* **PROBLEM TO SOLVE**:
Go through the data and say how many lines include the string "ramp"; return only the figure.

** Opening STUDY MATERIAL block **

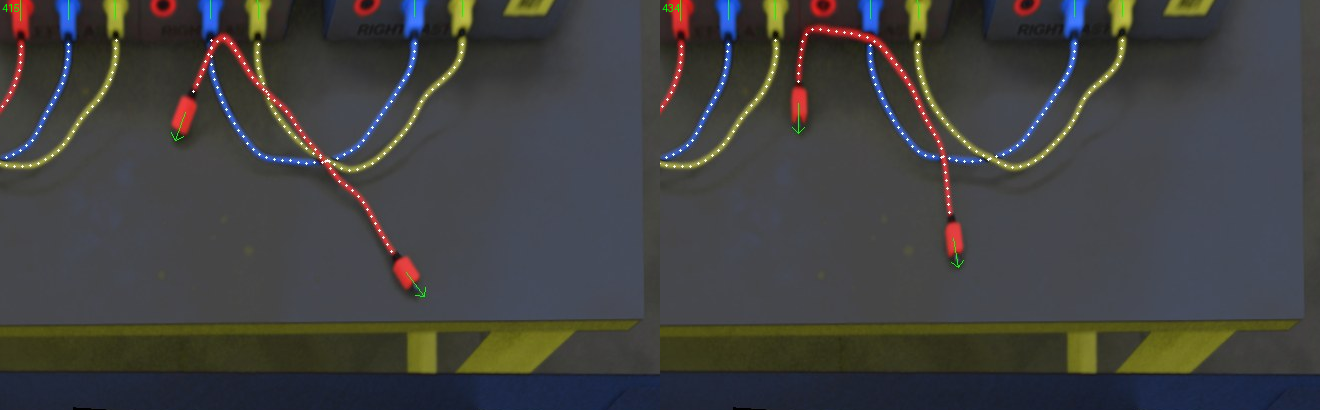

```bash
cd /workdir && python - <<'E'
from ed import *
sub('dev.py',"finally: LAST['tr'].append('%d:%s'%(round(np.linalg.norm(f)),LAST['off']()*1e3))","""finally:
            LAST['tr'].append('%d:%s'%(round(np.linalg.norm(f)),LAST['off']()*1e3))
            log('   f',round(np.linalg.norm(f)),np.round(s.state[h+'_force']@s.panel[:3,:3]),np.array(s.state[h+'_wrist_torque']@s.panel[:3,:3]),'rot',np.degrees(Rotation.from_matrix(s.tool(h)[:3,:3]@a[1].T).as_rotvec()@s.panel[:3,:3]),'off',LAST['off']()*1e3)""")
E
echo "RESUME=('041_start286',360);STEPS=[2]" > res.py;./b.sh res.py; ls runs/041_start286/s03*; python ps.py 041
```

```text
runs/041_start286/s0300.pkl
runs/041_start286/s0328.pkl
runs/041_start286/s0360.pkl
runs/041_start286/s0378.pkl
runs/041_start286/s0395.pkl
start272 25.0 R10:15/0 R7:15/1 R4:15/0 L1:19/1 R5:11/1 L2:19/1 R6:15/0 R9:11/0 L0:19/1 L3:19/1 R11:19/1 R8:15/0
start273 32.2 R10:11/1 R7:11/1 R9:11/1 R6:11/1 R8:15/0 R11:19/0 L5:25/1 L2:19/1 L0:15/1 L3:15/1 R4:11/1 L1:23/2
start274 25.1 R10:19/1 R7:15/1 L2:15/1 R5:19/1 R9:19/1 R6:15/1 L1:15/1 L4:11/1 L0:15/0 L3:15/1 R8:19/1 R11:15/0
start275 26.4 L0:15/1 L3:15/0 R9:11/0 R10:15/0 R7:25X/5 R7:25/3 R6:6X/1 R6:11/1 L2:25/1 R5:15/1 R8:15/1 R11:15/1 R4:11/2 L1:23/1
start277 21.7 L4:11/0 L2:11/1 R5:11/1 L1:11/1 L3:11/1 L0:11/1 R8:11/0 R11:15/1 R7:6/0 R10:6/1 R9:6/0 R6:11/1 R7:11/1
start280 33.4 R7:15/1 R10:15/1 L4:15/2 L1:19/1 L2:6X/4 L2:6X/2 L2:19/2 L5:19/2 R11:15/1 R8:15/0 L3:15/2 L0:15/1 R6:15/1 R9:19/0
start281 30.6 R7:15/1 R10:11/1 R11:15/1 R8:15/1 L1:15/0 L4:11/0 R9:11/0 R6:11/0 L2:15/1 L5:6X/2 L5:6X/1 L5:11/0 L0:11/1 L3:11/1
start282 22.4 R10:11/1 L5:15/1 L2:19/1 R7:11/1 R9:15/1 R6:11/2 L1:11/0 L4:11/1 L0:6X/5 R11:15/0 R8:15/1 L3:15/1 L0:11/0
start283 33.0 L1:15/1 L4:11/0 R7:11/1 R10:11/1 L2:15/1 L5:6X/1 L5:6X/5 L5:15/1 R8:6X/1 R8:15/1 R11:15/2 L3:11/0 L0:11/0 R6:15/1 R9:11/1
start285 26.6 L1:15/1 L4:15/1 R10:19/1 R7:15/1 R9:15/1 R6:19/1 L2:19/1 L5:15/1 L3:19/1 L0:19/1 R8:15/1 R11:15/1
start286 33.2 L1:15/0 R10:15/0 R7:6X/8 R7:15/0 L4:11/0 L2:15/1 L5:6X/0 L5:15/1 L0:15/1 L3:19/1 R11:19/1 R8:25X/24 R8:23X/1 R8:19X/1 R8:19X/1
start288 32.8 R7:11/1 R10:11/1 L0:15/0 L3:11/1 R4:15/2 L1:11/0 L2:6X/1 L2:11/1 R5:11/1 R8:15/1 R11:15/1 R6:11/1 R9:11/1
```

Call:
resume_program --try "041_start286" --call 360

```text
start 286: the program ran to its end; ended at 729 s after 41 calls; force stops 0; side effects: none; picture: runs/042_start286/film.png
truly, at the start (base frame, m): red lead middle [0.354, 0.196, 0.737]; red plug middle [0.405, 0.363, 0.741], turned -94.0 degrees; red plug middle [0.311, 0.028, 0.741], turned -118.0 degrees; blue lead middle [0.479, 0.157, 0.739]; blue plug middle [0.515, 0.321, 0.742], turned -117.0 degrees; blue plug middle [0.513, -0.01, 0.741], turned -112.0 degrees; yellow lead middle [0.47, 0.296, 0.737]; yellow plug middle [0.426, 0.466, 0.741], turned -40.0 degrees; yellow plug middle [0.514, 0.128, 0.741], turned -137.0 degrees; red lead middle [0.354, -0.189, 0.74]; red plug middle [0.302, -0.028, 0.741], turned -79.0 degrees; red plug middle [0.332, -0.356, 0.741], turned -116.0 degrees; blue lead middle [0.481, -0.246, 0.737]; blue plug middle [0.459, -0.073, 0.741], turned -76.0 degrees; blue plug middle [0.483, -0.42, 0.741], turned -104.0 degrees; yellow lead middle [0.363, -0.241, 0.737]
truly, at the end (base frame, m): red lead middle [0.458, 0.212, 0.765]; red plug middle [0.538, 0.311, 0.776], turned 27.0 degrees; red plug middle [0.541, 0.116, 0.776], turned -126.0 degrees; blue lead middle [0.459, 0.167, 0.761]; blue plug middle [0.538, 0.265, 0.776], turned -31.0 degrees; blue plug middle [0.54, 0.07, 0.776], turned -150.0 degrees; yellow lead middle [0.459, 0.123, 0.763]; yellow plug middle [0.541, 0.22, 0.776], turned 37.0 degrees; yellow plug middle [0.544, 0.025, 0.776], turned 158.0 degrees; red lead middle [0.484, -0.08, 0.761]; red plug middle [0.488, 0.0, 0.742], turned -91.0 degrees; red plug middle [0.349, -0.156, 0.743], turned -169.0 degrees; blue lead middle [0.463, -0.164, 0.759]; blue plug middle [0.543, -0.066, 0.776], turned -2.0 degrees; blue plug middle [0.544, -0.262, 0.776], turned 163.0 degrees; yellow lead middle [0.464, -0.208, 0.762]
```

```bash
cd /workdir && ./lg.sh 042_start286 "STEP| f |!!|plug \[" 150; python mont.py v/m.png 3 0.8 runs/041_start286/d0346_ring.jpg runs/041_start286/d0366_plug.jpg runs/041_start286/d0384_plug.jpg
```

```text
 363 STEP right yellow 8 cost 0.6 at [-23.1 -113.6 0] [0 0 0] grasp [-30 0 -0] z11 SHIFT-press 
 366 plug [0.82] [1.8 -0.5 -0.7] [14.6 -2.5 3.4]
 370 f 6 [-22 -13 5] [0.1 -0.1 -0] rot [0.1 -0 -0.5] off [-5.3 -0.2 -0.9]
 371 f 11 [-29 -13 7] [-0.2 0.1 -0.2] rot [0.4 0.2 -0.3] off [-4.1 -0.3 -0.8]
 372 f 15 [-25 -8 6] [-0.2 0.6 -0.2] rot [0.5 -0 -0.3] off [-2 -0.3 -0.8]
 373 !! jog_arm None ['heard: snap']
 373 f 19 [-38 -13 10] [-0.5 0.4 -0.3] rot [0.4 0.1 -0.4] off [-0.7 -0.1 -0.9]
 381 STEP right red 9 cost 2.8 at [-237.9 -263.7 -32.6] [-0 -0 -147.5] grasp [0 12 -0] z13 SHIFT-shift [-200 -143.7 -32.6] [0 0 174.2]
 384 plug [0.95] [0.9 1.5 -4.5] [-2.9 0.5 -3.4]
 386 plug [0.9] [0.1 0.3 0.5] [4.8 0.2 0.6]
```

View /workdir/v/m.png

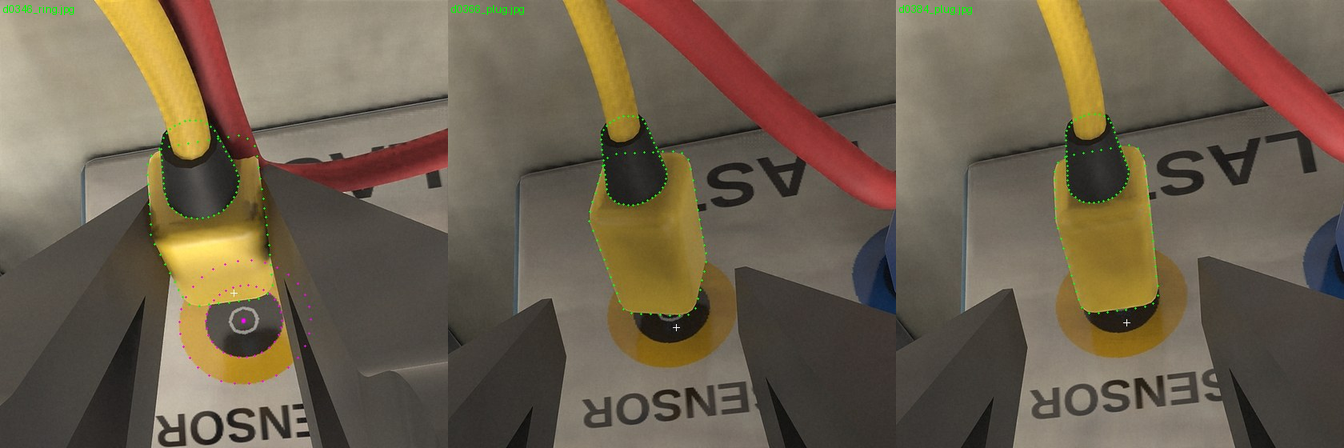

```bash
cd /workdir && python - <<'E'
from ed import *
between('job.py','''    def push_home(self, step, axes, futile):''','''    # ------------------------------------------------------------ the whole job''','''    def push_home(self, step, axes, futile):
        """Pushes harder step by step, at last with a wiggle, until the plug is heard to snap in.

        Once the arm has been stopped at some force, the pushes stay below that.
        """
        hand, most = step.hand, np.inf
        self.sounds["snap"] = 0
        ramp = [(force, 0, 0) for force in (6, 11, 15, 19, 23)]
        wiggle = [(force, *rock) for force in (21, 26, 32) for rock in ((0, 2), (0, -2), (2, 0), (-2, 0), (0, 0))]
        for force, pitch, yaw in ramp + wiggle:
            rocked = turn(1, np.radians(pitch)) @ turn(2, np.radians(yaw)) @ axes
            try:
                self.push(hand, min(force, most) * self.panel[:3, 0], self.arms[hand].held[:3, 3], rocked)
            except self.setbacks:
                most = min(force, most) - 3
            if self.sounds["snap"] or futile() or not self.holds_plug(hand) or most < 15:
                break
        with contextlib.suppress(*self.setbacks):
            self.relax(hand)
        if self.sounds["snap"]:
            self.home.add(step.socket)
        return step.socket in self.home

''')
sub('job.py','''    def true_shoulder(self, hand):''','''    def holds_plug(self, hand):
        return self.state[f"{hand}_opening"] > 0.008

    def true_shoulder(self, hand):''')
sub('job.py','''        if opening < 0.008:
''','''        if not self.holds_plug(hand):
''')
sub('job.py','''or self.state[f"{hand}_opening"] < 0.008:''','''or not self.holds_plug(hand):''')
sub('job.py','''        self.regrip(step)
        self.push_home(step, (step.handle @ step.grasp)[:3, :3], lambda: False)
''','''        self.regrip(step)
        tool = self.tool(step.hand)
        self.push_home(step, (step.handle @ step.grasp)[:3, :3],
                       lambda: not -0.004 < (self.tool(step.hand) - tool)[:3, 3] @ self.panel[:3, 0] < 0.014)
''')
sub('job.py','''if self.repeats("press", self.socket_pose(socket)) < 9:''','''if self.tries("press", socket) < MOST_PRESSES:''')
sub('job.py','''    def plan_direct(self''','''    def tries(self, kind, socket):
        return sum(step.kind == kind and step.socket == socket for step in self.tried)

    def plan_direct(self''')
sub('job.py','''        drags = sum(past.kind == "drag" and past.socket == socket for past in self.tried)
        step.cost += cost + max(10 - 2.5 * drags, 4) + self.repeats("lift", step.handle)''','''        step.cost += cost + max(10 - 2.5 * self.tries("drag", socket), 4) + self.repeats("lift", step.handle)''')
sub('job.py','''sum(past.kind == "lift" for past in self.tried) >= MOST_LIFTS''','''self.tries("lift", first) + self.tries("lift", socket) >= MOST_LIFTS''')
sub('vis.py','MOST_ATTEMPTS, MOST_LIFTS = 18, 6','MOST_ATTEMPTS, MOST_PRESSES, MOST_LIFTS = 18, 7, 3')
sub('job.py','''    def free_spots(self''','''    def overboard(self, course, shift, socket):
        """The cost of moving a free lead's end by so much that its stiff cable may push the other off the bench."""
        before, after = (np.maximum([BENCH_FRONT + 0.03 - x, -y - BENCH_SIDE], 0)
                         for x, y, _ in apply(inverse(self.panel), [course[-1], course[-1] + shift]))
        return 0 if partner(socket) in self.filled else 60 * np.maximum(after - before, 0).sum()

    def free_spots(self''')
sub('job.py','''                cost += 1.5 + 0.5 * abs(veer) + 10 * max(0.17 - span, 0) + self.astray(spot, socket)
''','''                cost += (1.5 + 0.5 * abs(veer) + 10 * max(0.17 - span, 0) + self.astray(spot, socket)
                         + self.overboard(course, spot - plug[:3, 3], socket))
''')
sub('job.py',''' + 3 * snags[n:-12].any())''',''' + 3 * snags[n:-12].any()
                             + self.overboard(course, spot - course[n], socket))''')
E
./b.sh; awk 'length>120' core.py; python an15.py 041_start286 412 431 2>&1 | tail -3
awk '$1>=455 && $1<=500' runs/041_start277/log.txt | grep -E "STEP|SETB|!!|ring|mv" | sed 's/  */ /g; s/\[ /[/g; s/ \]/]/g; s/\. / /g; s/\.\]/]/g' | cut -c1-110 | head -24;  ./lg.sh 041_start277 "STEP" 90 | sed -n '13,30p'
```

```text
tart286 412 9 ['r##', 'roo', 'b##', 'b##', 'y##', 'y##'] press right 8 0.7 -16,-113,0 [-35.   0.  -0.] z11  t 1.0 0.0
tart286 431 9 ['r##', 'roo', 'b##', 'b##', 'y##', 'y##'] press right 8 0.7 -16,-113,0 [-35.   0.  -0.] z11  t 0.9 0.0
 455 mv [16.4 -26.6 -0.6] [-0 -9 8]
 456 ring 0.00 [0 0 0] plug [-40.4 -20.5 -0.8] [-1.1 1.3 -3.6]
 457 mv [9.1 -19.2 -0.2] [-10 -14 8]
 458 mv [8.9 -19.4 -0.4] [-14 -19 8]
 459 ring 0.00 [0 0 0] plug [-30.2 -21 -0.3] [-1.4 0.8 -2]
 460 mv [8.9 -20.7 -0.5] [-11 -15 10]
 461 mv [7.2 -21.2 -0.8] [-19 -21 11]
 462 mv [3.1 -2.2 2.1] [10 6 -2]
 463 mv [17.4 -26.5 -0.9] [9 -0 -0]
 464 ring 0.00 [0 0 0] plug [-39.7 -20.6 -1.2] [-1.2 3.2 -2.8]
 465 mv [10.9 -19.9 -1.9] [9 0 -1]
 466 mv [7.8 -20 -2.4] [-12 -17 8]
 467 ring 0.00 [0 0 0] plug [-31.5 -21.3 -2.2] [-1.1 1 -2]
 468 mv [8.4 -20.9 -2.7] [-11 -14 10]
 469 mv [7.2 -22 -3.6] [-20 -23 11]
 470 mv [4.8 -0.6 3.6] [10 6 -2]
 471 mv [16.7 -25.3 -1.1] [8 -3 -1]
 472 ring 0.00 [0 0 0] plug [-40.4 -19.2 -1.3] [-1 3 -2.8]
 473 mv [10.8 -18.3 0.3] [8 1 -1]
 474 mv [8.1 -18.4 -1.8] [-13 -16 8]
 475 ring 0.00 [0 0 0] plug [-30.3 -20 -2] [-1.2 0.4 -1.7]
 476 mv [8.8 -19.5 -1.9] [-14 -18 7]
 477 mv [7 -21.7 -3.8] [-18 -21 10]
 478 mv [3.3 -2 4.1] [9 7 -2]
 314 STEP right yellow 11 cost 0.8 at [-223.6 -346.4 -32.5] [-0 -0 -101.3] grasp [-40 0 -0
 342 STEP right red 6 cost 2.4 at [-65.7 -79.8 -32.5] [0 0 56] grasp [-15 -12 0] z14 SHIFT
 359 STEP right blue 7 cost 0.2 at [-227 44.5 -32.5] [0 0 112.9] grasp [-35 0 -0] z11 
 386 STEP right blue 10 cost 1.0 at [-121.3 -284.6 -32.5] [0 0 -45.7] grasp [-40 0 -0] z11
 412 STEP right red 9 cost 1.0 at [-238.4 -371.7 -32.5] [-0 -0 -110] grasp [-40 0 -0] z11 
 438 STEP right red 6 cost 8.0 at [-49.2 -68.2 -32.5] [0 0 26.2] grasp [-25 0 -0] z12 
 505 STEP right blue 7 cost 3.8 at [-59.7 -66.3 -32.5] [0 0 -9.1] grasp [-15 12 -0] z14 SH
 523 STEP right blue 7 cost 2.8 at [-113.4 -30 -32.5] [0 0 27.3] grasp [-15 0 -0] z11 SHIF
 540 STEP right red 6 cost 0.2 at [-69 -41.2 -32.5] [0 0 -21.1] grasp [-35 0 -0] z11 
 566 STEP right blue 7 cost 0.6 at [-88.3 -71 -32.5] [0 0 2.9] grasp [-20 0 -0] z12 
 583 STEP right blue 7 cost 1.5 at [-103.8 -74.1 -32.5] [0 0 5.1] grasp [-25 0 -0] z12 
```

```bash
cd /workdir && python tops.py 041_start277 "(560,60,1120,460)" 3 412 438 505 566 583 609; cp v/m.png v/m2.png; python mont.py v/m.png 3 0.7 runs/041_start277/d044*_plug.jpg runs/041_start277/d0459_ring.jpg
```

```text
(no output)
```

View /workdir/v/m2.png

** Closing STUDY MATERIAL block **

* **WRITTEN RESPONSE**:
2